2. The underground facility tamper-proof monitoring device of claim 1, wherein: the monitoring module (100) is arranged on the ground, and the monitoring module (100) is connected with the power supply module (200) through a power cable (300).

3. The underground facility tamper-proof monitoring device of claim 1, wherein: the induced current generation unit (210) includes: the underground equipment comprises a first semicircular body (211) and a second semicircular body (212), wherein the first semicircular body (211) and the second semicircular body (212) are connected in a butt-joint mode through a detachable connecting structure, and a sleeve hole (213) for sleeving the underground equipment is formed after the first semicircular body (211) and the second semicircular body (212) are butt-jointed.

4. The underground facility tamper-proof monitoring device of claim 1, wherein: the induction current generating unit (210) is a current transformer.

5. The underground facility tamper-proof monitoring device of claim 1, wherein: the monitoring sensor (110) is a vibration sensor and/or a level sensor.

6. The underground facility tamper-proof monitoring device of claim 1, wherein: the monitoring module (100) is provided with a cable fixing structure (160) for being directly fixed to an underground apparatus and the underground apparatus being buried underground.

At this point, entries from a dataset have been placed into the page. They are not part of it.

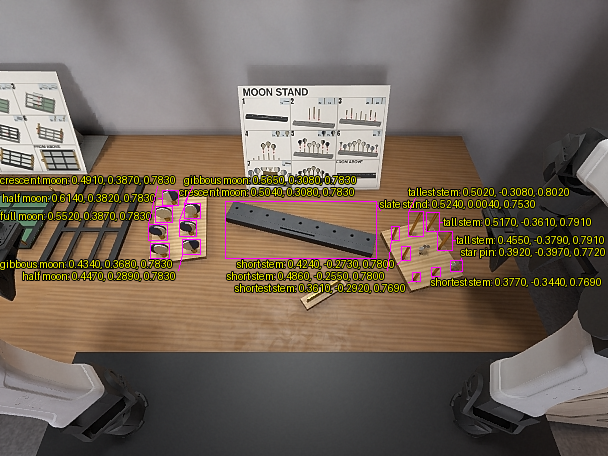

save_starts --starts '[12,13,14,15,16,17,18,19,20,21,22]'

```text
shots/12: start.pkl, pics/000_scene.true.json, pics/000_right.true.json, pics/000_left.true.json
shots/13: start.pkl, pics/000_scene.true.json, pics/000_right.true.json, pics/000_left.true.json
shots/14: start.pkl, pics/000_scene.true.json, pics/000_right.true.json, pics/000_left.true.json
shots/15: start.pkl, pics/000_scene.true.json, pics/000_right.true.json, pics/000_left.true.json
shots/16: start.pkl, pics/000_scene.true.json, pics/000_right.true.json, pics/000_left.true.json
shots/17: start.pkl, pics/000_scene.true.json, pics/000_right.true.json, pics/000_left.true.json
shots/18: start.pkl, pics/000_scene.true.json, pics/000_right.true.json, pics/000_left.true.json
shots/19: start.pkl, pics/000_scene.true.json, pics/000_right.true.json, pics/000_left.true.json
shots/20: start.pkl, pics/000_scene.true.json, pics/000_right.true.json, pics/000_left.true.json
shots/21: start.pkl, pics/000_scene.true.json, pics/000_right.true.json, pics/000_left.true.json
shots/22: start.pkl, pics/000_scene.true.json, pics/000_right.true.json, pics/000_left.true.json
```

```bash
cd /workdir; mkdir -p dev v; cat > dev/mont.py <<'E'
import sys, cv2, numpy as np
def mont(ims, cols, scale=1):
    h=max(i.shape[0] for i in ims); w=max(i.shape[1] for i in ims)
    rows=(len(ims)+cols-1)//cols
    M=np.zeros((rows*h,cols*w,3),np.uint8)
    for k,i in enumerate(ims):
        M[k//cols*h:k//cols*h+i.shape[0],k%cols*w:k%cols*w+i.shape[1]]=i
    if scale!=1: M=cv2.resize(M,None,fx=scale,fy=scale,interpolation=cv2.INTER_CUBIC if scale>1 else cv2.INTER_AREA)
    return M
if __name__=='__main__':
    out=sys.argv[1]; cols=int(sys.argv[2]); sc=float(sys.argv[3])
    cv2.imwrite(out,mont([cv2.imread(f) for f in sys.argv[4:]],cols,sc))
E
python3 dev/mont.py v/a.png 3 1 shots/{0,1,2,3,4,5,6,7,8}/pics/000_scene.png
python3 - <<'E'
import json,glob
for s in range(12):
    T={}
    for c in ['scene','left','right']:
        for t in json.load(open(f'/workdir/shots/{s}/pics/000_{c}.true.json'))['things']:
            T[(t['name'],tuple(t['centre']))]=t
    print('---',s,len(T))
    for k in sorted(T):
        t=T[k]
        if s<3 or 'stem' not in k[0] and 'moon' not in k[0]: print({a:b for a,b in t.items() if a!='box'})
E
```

7. The underground facility tamper-proof monitoring device of claim 6, wherein: the monitoring module (100) is fixedly connected with the power supply module (200) in a fitting way or shares an integrally formed shell structure.

8. The underground facility tamper-proof monitoring device of claim 1, wherein: the monitoring module (100) further comprises an audible and visual alarm unit (150).

9. The underground facility tamper-proof monitoring device of claim 1, wherein: the power supply module (200) further comprises a battery for supplying power to the monitoring module (100), and the induction current generating unit (210) is connected with the battery for charging the battery; the monitoring module (100) is provided with a first power interface connected with the battery and a second power interface connected with the induced current generating unit (210), and the monitoring module (100) monitors that the second power interface has no voltage and sends a second alarm signal through the wireless communication unit (140).

10. An underground equipment damage prevention monitoring system, which is characterized by comprising an underground equipment damage prevention monitoring device as claimed in any one of claims 1-9, a cloud server (400) in communication connection with the underground equipment damage prevention monitoring device, and a background terminal (500) in communication connection with the cloud server.